Before Adams, Rosenn and Weis, Circuit Judges.

Author: Weis


Plaintiffs filed suit in the district court asserting that their involuntary retirements in 1975 and 1976 before they reached the age of 65 violated the Age Discrimination in Employment Act of 1967, 29 U.S.C. §§ 621-634 (1976)(ADEA). The court entered summary judgment for the defendant on that count but ordered a trial on other allegations of discrimination. In 1978, after entry of the summary judgment, Congress revised the ADEA to prohibit forced retirement under age 70 in most situations. Plaintiffs contend on appeal that the amendments control our disposition of this case. We conclude that the amendments do not apply to a retirement that occurred before the effective date of the enactment, but remand for a determination of whether the defendant's pension plan was bona fide and not a subterfuge.

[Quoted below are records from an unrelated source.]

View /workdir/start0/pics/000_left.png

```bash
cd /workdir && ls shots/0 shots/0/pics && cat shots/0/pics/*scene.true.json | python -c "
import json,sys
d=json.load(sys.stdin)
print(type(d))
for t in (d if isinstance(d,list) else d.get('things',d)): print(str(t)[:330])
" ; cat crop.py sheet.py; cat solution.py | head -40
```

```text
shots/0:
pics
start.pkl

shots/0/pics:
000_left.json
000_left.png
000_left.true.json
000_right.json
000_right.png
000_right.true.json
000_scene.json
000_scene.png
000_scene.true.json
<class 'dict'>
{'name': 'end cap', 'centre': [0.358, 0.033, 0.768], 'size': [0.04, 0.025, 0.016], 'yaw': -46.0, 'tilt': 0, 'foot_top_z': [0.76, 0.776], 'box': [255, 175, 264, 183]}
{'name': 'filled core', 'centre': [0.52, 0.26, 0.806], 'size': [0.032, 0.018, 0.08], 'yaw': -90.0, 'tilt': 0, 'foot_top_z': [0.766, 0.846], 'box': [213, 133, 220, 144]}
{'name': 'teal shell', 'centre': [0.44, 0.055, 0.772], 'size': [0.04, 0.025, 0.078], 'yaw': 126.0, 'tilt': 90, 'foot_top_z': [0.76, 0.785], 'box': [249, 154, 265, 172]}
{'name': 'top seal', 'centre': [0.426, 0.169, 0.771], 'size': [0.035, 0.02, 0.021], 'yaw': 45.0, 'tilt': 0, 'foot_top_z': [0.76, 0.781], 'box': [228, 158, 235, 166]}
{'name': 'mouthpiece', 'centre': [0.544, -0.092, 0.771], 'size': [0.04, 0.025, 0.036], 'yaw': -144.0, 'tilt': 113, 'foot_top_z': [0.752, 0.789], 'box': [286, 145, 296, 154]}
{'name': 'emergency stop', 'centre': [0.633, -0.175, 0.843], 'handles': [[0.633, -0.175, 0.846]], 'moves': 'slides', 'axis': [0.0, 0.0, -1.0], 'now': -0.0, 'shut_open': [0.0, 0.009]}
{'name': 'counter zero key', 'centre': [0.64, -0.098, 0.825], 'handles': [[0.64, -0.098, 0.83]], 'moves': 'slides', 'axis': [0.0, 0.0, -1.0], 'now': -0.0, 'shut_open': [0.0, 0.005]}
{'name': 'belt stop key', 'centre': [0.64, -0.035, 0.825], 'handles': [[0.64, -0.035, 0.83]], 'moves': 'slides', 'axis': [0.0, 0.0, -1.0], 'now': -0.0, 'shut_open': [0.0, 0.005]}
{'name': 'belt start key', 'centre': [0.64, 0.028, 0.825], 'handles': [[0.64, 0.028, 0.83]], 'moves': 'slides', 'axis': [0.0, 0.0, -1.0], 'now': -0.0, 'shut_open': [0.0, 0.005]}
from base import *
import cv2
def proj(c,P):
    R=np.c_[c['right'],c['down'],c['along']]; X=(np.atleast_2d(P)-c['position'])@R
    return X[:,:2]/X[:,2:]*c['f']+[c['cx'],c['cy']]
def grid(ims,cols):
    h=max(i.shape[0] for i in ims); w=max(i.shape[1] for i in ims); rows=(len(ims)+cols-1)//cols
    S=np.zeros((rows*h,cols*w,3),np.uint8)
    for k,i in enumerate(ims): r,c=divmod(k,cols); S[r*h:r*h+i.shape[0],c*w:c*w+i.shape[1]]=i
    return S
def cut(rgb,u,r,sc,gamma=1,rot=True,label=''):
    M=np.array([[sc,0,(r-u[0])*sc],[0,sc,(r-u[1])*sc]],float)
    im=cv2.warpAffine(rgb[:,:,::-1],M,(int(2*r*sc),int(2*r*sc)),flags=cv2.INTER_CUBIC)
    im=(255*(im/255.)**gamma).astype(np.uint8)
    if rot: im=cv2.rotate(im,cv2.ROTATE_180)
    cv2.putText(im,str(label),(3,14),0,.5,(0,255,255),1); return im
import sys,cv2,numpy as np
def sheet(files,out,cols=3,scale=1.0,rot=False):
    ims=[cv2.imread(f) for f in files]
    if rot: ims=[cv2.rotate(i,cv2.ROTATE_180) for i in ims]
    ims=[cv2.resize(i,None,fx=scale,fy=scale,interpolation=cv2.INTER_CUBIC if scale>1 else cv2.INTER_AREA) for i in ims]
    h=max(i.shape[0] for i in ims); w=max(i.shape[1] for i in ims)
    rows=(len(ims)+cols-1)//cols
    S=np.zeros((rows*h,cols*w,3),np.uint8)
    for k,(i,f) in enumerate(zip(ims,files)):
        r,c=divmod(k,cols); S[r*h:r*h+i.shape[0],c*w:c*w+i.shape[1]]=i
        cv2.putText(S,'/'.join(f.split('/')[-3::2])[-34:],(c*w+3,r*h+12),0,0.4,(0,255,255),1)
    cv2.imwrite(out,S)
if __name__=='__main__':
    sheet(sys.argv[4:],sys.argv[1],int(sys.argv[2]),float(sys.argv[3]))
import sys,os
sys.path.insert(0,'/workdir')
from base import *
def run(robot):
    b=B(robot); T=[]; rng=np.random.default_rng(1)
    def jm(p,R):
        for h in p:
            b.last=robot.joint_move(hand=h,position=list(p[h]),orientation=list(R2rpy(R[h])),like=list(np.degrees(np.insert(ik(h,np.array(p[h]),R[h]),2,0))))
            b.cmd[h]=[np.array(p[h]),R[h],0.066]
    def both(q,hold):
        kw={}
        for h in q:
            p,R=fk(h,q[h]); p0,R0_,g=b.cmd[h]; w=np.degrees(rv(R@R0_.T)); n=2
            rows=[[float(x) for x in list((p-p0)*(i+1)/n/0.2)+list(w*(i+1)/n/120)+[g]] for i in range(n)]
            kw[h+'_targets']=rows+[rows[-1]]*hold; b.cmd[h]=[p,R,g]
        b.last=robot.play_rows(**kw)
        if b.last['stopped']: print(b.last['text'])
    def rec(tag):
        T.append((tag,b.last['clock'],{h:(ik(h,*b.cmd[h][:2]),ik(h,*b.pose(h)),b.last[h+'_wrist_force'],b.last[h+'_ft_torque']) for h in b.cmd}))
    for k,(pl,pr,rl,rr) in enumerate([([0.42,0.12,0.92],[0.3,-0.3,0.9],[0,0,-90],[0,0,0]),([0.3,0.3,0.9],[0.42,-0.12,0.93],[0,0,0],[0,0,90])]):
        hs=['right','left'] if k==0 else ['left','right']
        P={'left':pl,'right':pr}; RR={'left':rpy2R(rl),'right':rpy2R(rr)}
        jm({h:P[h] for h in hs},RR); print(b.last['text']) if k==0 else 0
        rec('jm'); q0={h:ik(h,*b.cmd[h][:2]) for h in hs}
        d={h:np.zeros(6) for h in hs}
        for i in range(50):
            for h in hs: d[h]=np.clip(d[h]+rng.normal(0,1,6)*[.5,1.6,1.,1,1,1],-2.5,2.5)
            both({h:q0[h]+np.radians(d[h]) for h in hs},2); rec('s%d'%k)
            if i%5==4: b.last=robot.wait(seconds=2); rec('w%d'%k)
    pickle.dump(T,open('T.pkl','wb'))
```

Plaintiffs Honeiser and Kalmbach were employees of defendant American Can Company until they were involuntarily retired. Honeiser began working for the company on March 16, 1964, and on September 1 of that year he voluntarily joined the company retirement plan for salaried employees. He was 56 years old on January 1, 1976, the date of his retirement, when he became eligible for a pension of $194.92 per month for life. Before retirement he had been earning $1,706.00 per month.

Kalmbach began his employment with the defendant on December 3, 1962, joined the plan on July 1, 1963, and was age 61 in September 1975 when he was retired on a monthly pension of $215.91. His salary in September 1975 amounted to $1,511.00 per month.*fn1

The American Can retirement plan was established on July 1, 1959 and covered, on a voluntary basis, all regularly employed full-time salaried employees except those covered by a collective bargaining agreement. From July 1, 1959 until December 31, 1971, the benefits provided for retirement before the plan's normal age of 65 were computed on the basis of a member's salary and contributions. Employee contributions were eliminated after January 1, 1972 and thereafter early retirement pensions were based on salary and years of service. The plan was amended again on January 1, 1974 to provide a different formula for early retirement benefits. Under this arrangement, unless the employee had reached age 55 and completed 30 years of accredited service, his pension could be reduced by one fourth of 1% for each month by which his early retirement preceded his "normal retirement date" at age 65. Generally the plan allowed for early retirement at any time between ages 55 and 65 at the option of either the company or the employee.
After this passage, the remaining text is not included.